San Diego could become a top real estate market in 2024 if mortgage rates fall and sales increase, according to a new forecast.
America’s Finest City was highlighted Tuesday at a digital summit hosted by the National Association of Realtors as a region with potential for increased sales activity and price increases.
Not everyone agreed that Southern California was seeing a lot of activity. Several economists and analysts attended the event, and most agreed mortgage rates are expected to be cut next year. This could make the current owner well-positioned to sell and make the home more affordable for new buyers.

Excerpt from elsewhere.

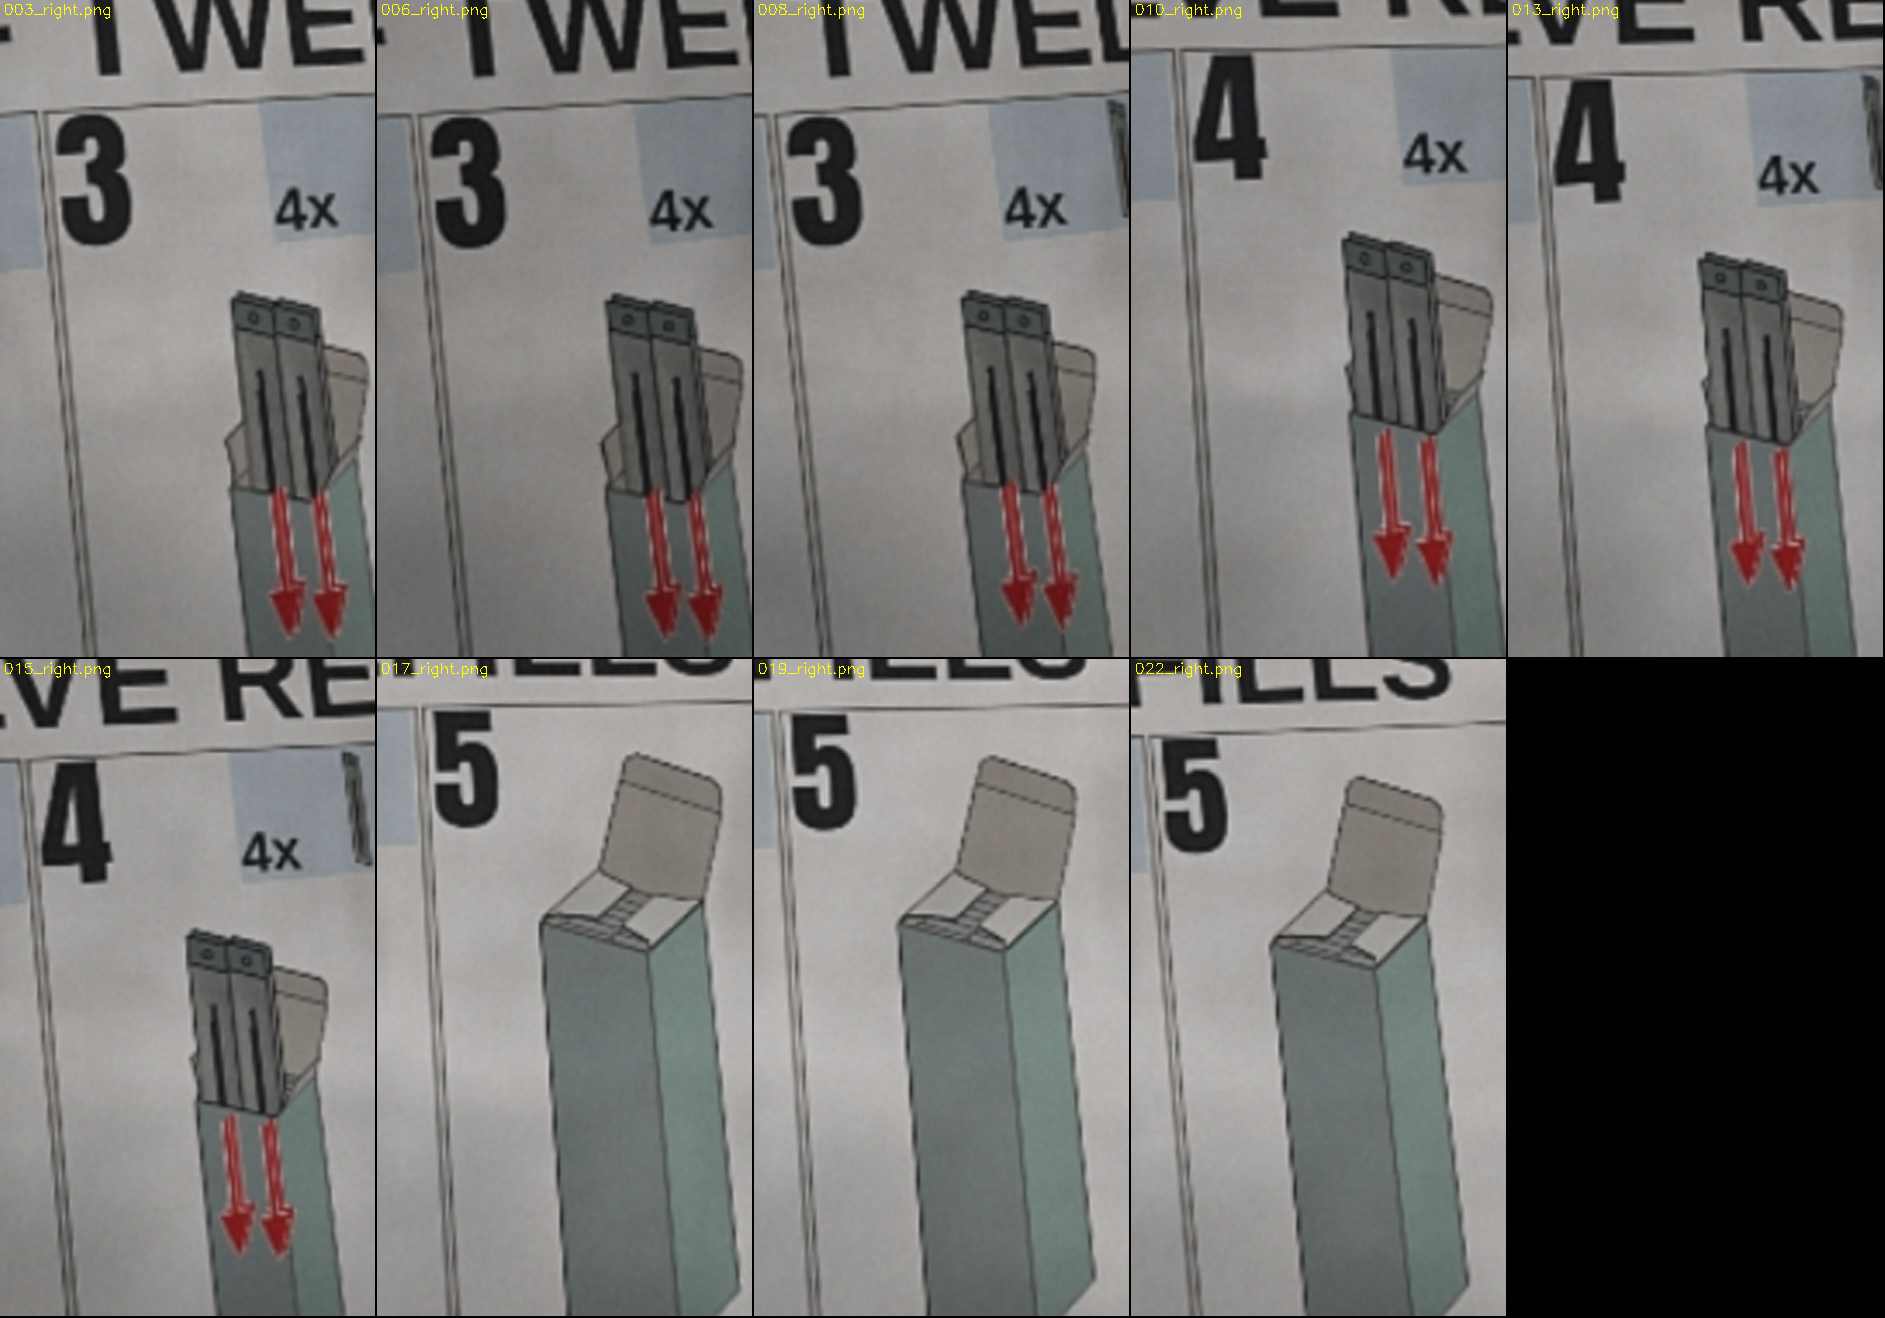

Daniel Hale, chief economist at Realtor.com, said he expects to see increased sales activity not only in many Rust Belt cities, but also in some areas of Southern California where demand is pent-up. Stated.
She predicts that sales in metro San Diego, which includes all of San Diego County, will increase by 11% in 2024 and prices will increase by 5.4%. Realtor.com ranks metro San Diego as the No. 4 projected market among her 100 largest metropolitan areas. We ranked markets by a combination of sales and price growth.
The top market is Toledo, Ohio, where sales are expected to increase by 14% and prices by 8.3%, according to the website. This was followed by Oxnard (18% sales increase, 3.3% price increase) and Rochester, New York (6.2% sales increase, 10.4% price increase). Portland, Oregon, had the worst forecast, with sales down 25.6% and prices down 7.4%.
The median home price in San Diego County in October was $825,000, so Realtor.com predicts it will be around $870,000 by the end of the year.
Lawrence Yun, chief economist for the National Association of Realtors, was less optimistic about high-cost markets like San Diego. He said most of the increase in activity will likely be in Austin, Dallas-Fort Worth, Durham (North Carolina), Harrisburg (Pennsylvania), Houston and Philadelphia.
Yun predicted the average mortgage interest rate would be 6.3% in 2024, while Hale predicted it would be 6.8%. All of these are down from Tuesday morning’s average of 7.09%, according to Mortgage News Daily.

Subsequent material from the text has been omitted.